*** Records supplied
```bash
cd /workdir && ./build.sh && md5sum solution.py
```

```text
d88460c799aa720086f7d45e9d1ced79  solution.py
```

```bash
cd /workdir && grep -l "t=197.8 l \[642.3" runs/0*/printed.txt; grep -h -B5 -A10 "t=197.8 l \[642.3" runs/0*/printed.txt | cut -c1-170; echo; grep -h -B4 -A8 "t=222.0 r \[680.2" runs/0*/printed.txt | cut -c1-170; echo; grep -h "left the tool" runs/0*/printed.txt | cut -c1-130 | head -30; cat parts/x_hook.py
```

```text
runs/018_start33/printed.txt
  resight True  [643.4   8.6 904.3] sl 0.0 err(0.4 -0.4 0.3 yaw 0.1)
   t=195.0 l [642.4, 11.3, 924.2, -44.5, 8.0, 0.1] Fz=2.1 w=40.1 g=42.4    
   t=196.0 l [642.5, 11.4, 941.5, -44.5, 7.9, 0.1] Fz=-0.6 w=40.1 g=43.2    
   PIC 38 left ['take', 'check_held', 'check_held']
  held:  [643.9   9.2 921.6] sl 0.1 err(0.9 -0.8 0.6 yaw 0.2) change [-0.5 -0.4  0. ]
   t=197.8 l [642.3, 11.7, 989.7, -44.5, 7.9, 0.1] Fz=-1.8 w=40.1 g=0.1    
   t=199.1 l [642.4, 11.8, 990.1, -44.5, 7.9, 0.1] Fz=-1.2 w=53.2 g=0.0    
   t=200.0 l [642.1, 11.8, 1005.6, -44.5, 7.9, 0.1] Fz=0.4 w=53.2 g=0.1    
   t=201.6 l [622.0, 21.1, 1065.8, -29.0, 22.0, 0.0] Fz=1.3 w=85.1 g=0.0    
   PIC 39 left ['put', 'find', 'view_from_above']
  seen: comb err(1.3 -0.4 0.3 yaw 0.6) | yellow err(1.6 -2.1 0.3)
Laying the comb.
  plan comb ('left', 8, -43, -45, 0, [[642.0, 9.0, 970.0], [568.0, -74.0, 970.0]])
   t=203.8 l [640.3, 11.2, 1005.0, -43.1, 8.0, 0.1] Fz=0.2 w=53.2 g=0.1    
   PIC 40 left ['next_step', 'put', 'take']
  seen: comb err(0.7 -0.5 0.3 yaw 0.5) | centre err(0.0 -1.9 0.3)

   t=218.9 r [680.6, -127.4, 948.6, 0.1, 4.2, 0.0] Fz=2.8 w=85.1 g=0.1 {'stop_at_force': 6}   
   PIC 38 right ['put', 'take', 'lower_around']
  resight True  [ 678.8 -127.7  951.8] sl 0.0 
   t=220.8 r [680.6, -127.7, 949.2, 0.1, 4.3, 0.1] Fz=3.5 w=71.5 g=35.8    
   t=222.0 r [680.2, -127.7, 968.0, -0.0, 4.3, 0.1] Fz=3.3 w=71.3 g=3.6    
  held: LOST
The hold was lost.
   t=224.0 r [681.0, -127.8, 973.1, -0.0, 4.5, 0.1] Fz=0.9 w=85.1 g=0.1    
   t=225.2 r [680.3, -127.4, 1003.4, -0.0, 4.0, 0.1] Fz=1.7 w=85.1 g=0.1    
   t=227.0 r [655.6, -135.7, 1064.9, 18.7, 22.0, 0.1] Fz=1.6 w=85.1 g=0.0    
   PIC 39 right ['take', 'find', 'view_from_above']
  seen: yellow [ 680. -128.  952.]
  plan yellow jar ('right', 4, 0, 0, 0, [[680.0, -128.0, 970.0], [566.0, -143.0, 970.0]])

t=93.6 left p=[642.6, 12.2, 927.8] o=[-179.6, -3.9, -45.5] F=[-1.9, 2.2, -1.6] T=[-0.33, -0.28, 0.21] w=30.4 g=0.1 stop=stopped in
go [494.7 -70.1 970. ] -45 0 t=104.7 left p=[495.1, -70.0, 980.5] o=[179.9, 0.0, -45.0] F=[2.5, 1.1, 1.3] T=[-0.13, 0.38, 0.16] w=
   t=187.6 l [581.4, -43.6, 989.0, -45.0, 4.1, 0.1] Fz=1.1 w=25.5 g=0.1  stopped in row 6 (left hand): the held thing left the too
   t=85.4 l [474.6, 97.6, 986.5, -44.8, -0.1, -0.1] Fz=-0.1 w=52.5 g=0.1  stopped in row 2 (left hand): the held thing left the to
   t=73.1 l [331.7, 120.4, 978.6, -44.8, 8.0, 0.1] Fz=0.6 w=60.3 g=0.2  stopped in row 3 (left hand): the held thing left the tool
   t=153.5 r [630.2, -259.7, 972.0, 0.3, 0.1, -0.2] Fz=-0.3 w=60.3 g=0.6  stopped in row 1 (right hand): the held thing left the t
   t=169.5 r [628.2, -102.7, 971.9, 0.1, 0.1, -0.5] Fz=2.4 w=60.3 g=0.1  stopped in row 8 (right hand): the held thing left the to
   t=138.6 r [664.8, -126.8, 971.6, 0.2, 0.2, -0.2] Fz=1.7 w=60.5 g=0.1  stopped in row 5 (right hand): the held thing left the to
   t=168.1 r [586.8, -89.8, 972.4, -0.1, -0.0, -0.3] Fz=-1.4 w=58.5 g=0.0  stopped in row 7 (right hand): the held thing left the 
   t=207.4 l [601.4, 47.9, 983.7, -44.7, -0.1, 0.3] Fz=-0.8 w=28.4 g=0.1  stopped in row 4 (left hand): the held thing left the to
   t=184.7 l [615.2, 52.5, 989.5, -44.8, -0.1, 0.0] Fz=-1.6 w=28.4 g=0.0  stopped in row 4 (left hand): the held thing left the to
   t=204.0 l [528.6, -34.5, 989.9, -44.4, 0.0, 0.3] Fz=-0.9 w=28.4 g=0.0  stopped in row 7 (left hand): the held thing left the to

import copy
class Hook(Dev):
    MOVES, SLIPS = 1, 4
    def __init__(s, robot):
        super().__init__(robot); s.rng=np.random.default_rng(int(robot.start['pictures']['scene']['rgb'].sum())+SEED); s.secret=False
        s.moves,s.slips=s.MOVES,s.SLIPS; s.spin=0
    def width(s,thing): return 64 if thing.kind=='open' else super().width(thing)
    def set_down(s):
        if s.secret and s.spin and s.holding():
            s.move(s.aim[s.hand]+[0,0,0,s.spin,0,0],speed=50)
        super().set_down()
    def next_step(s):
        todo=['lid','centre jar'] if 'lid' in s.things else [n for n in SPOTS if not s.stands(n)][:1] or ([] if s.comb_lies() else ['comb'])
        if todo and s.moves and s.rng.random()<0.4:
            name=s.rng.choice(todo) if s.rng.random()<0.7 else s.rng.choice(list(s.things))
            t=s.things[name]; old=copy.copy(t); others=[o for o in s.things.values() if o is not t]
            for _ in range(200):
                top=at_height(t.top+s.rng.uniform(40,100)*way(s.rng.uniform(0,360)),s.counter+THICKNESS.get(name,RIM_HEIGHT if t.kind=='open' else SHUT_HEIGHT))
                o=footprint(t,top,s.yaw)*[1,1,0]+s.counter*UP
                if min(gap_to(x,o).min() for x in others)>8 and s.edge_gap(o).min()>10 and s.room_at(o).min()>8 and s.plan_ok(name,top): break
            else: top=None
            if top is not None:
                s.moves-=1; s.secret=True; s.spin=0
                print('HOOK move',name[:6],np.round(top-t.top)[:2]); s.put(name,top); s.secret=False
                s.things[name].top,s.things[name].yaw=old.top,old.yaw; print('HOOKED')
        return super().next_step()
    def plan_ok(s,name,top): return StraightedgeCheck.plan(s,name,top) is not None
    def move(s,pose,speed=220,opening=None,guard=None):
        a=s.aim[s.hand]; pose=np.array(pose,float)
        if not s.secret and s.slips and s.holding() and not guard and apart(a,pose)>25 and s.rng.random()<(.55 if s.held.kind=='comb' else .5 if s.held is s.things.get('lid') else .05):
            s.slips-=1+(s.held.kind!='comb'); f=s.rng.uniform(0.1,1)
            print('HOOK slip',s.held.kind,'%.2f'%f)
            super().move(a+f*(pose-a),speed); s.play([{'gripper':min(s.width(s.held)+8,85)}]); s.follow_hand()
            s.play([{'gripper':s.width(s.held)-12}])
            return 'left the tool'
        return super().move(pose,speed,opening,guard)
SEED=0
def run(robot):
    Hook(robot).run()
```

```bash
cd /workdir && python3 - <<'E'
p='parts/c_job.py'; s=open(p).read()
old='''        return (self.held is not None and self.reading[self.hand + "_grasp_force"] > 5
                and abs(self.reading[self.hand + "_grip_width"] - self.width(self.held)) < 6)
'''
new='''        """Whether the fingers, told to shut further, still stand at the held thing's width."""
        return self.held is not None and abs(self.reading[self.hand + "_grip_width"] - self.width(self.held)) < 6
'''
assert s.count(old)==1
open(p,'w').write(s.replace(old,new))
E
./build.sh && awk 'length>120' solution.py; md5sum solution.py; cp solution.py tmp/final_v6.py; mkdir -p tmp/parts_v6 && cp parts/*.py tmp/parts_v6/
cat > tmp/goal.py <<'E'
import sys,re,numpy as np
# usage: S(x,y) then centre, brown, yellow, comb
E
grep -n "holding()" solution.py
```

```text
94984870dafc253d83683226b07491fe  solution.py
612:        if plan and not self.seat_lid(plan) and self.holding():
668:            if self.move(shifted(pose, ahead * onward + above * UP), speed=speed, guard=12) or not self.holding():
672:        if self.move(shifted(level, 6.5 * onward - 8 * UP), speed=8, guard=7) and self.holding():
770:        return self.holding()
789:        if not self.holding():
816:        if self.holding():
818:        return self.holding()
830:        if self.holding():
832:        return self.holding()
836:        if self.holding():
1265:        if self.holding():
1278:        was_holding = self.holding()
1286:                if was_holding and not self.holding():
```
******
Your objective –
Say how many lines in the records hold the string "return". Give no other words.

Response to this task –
10